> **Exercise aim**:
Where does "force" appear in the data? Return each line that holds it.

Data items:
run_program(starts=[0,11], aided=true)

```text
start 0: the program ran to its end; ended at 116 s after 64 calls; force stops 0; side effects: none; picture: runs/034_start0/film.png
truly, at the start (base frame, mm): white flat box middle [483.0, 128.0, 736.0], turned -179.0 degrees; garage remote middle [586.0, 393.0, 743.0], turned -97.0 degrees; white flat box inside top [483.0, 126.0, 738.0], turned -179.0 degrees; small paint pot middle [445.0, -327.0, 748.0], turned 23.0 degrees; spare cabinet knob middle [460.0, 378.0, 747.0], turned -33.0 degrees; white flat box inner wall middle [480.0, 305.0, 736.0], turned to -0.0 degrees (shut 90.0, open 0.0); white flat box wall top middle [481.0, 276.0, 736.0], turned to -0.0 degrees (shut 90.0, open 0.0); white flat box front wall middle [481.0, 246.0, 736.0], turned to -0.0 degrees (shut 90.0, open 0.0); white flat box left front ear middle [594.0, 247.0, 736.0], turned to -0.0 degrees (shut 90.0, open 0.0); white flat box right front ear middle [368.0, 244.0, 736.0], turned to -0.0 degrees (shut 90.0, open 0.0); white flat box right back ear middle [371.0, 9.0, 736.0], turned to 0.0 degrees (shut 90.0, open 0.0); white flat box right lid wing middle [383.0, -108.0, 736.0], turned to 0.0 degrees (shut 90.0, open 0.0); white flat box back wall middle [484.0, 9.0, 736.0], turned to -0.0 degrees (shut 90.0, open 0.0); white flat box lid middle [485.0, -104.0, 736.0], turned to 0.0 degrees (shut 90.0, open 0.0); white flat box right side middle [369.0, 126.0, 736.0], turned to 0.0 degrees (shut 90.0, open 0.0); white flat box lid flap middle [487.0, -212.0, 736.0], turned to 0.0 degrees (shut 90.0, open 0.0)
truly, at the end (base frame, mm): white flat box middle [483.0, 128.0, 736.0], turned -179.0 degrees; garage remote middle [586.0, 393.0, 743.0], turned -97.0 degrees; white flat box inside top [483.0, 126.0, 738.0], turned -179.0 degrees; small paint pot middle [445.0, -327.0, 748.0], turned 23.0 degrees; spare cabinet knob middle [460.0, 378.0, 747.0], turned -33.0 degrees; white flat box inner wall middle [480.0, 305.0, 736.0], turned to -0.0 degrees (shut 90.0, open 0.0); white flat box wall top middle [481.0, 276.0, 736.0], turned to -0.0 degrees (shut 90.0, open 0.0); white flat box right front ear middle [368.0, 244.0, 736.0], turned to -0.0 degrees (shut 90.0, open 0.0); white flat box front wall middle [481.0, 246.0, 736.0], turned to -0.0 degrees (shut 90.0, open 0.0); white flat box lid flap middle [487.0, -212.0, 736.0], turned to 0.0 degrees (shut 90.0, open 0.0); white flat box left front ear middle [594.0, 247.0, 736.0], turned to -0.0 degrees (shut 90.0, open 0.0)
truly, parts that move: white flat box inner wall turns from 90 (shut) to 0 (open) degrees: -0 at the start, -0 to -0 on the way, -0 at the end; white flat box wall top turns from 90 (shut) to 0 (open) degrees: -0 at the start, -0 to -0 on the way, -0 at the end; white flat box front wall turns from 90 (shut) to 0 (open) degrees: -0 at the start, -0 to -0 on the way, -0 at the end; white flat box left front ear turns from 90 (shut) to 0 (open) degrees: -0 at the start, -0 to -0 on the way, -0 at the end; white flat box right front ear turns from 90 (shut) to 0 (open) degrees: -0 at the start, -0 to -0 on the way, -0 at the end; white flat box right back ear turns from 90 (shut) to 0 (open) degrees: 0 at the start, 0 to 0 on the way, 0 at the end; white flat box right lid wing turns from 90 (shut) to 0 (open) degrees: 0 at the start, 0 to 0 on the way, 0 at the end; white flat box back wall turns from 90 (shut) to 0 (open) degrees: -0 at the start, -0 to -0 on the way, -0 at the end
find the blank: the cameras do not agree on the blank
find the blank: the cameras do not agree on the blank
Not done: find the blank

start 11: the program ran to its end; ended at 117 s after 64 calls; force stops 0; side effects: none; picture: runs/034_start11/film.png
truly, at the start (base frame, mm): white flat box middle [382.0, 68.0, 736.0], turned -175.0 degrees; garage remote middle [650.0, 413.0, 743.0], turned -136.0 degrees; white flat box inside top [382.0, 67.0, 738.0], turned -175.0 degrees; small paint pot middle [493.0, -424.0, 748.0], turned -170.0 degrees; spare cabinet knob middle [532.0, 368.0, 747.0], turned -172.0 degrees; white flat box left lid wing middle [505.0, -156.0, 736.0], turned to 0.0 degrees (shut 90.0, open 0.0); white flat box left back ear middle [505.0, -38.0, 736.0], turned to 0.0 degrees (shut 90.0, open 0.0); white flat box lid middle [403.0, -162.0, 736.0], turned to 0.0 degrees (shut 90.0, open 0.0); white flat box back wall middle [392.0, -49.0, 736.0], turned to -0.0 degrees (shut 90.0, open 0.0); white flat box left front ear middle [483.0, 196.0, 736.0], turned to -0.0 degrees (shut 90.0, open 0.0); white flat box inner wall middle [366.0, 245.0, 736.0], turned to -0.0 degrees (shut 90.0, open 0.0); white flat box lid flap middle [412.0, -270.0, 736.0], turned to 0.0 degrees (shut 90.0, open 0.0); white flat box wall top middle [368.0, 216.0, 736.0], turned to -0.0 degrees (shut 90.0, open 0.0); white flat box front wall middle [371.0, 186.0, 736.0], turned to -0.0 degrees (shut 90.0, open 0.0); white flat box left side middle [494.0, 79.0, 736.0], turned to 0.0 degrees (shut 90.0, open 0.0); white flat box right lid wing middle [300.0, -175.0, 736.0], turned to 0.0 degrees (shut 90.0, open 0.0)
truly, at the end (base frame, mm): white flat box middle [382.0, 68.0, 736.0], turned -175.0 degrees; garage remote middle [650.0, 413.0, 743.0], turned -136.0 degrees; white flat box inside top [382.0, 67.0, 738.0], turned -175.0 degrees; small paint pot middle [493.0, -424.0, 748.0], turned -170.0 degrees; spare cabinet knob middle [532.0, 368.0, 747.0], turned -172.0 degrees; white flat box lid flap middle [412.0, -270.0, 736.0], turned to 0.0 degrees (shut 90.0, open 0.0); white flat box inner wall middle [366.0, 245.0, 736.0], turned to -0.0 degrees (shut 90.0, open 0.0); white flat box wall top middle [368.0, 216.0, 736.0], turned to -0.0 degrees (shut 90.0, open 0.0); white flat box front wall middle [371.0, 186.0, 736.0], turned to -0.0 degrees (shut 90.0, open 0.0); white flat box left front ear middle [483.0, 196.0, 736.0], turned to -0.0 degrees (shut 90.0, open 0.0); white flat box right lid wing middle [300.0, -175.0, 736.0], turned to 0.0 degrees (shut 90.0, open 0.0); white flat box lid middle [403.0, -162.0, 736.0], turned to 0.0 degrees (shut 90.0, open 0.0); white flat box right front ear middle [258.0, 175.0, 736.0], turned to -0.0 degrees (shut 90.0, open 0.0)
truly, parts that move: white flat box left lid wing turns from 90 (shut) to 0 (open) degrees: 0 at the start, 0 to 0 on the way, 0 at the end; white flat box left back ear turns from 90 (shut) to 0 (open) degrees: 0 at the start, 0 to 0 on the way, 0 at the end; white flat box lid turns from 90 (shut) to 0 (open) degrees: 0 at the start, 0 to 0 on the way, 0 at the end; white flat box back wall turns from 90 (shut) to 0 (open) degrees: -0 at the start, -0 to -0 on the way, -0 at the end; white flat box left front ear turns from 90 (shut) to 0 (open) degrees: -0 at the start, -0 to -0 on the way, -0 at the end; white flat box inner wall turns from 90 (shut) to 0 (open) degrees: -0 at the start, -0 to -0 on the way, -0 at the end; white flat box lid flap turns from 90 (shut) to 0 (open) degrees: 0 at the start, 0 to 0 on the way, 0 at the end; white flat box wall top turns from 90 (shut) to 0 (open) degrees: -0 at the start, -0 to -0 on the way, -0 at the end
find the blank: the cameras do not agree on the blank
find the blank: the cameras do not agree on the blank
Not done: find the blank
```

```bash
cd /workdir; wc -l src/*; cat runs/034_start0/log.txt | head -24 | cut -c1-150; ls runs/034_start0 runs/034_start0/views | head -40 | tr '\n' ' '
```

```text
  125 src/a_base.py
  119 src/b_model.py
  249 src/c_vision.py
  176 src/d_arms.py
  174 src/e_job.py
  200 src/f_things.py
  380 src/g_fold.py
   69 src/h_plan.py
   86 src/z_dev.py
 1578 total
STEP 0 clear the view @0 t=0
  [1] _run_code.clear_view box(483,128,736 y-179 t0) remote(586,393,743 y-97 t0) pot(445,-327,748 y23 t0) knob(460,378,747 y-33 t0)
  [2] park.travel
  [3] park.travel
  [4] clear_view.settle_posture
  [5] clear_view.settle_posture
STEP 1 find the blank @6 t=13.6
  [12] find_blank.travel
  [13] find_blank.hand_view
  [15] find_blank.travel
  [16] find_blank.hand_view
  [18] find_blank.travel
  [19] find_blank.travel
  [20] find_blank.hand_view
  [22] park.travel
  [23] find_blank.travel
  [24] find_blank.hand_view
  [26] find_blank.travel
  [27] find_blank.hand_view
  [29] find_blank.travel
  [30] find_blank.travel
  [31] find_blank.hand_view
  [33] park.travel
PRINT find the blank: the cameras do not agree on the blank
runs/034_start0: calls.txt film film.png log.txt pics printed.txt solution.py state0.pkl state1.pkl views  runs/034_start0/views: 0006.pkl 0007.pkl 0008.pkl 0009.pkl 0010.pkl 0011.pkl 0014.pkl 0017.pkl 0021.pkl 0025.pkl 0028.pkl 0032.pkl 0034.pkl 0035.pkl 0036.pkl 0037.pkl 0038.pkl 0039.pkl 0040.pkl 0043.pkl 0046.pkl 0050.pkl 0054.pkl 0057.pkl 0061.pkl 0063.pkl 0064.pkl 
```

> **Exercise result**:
start 0: the program ran to its end; ended at 116 s after 64 calls; force stops 0; side effects: none; picture: runs/034_start0/film.png
start 11: the program ran to its end; ended at 117 s after 64 calls; force stops 0; side effects: none; picture: runs/034_start11/film.png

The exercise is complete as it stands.